Operators await clarity on travel bubble progress

Operators await clarity on travel bubble progress

Chinese tourists visit the Temple of the Emerald Buddha and the Grand Palace. (Bangkok Post file photo)
Chinese tourists visit the Temple of the Emerald Buddha and the Grand Palace. (Bangkok Post file photo)

Inbound tour operators want a clear decision on travel bubbles from the government so they can prepare marketing campaigns in advance, saying 80% of them may exit the market if no new tourists arrive this year.

"Thailand has allowed some groups of travellers, but it's definitely not enough to feed the whole supply chain of the industry," said Vichit Prakobgosol, president of the Association of Thai Travel Agents.

At Atta's annual meeting on Thursday, operators voiced concern about the current situation as the government continues to ponder travel bubbles for leisure tourists.

Mr Vichit said most inbound operators are calling for the same thing, namely practical terms for the travel bubble schemes that the Tourism Minister aims to implement in October.

He said tour operators will have to prepare services two months in advance to ensure that the new conditions are well received.

Atta will urge the government to connect Thailand with coronavirus-free cities first and ask regulators to settle the travel rules and requirements for travellers as soon as possible, as operators have to contact other services in the system, such as airlines and ticket agents, about cooperation.

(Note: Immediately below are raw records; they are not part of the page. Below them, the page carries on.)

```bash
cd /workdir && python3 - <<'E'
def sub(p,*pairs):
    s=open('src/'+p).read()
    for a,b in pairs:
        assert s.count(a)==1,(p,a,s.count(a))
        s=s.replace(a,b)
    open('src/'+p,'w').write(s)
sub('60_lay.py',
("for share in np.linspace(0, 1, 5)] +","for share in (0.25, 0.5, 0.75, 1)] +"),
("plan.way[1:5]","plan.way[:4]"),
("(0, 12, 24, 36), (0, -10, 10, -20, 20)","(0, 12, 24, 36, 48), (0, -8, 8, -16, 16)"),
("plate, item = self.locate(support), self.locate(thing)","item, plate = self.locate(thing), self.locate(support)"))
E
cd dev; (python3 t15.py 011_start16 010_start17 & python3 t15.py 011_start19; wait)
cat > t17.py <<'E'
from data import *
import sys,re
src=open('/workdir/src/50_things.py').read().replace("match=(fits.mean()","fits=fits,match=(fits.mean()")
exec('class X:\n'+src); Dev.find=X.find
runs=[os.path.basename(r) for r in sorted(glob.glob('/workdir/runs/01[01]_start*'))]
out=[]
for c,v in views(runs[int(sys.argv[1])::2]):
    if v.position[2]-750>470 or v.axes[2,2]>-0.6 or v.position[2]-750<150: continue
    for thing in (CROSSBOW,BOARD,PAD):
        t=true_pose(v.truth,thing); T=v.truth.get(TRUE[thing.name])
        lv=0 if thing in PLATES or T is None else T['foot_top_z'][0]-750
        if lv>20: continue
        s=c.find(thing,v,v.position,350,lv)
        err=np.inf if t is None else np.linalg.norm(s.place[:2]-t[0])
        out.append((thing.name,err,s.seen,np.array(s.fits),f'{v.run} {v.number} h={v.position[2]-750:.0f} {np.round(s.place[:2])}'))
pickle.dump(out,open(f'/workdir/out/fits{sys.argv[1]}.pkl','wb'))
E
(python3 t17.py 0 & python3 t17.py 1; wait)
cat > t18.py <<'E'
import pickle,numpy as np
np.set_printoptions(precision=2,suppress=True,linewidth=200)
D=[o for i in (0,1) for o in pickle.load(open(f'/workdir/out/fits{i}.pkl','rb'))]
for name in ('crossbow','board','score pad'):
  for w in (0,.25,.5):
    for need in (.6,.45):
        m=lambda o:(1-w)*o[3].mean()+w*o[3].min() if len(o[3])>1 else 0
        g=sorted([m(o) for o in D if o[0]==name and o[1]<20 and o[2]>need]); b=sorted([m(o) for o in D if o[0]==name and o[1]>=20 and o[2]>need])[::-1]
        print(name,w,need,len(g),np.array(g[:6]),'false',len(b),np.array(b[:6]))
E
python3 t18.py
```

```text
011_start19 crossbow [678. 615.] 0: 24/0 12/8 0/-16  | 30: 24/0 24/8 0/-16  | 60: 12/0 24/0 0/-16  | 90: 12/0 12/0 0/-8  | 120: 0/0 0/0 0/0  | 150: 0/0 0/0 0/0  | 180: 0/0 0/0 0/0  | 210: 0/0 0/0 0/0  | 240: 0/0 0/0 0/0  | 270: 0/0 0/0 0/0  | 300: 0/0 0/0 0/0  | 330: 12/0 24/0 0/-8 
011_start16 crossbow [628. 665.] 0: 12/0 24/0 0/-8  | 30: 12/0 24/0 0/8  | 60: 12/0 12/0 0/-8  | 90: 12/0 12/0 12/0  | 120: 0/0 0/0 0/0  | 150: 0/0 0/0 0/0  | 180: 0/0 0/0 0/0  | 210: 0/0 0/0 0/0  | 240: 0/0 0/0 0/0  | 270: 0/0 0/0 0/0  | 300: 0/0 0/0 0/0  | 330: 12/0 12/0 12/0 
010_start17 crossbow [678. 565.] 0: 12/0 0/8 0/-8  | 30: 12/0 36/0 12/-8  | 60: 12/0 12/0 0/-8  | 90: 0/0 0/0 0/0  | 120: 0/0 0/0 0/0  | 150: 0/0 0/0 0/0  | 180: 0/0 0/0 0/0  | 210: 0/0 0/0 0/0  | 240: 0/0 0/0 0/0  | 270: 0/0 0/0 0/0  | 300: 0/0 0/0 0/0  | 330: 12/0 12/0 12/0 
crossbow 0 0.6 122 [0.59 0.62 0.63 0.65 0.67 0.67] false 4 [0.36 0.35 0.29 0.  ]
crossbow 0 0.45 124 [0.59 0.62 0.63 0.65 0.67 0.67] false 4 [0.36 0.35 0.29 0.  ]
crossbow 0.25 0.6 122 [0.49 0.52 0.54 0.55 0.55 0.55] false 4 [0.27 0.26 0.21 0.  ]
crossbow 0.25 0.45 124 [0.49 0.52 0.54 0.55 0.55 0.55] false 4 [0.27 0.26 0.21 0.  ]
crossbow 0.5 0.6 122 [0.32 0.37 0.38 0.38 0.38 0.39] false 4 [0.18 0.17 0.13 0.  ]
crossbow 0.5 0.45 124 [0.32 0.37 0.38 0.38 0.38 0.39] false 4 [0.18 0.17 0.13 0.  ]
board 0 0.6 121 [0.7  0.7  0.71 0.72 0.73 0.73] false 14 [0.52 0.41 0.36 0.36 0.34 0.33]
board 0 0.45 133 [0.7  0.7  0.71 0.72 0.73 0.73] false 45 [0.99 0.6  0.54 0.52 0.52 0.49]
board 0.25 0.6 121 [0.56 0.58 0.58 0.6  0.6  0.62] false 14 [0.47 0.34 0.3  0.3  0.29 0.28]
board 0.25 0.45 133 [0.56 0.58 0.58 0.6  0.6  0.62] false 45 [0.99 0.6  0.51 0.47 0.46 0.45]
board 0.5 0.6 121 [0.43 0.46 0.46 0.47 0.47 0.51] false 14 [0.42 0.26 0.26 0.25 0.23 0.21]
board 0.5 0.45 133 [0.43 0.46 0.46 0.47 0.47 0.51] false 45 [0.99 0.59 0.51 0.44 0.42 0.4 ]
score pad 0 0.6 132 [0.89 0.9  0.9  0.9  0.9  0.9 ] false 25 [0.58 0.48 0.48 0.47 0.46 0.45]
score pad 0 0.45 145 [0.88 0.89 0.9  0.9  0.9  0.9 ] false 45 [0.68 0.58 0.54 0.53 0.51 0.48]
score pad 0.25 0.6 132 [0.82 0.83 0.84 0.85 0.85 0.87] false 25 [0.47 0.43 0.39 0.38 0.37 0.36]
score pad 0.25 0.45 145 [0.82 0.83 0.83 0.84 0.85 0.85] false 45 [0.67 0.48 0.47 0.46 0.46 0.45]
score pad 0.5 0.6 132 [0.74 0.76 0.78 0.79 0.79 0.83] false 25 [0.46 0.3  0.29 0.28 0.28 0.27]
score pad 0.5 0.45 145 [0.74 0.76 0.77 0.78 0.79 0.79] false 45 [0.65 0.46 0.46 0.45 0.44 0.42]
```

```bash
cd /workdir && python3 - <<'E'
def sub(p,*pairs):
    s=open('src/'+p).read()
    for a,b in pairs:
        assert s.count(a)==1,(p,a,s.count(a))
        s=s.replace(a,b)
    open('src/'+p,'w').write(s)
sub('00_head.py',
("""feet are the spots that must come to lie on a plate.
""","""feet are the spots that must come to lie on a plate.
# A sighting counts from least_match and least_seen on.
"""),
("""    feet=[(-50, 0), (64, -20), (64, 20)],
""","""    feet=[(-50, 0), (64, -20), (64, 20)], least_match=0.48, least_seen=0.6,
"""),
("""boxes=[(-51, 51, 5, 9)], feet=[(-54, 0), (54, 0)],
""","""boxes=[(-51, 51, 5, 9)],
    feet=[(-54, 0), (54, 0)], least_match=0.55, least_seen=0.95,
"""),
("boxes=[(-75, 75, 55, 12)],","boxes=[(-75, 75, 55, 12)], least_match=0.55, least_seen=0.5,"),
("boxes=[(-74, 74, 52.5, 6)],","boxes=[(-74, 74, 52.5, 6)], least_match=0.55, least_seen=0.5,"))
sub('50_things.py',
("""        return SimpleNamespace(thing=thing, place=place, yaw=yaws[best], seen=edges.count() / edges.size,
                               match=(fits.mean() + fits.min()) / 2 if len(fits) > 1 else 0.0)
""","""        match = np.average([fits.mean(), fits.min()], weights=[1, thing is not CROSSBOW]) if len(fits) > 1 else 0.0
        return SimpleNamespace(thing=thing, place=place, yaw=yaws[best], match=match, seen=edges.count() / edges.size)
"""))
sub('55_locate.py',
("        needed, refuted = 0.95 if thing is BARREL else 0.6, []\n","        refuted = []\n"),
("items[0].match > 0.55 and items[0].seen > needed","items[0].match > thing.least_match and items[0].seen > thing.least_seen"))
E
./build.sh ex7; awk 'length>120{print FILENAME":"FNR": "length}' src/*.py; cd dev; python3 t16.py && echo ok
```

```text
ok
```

They also have to partner with provinces that consent to receive international tourists to arrange routes and services in those destinations.

"Without sufficient inbound revenue this year, most of us will not survive," Mr Vichit said.

Tourism operators in Phuket are urging the government to allow international direct flights to the province as demand from foreigners for alternative state quarantine (ASQ) increases.

Bhummikitti Ruktaengam, president of the Phuket Tourist Association, said international flights can consist of both chartered flights and private jets, for which there have been many requests.

At present, Phuket has three ASQ facilities. Another 16 hotels are awaiting approval.

Mr Bhummikitti said tourists in ASQ will help drive the industry and are likely to stay longer than the 14-day quarantine period, while tourists under travel bubbles may have a shorter length of stay.

The province is preparing capacity for up to 20,000 tourists a day with 50 ICU beds equipped for coronavirus cases.

The plan to open the province to chartered flights and become an ASQ destination was discussed with the Phuket provincial governor last week. The idea of welcoming private jets from Malaysia, Hong Kong and Singapore will be discussed later.

"If Phuket cannot get international flights until the end of the year, then the province will have only 80 billion baht in tourism inflow, compared with 440 billion baht last year," Mr Bhummikitti said.

In regard to the conflict between operators and Germany's TUI Group, he said the tourism company has come up with more practical conditions to repay local operators and some hotels have received payment already.

The company also asked about bringing in tourists during the upcoming high season.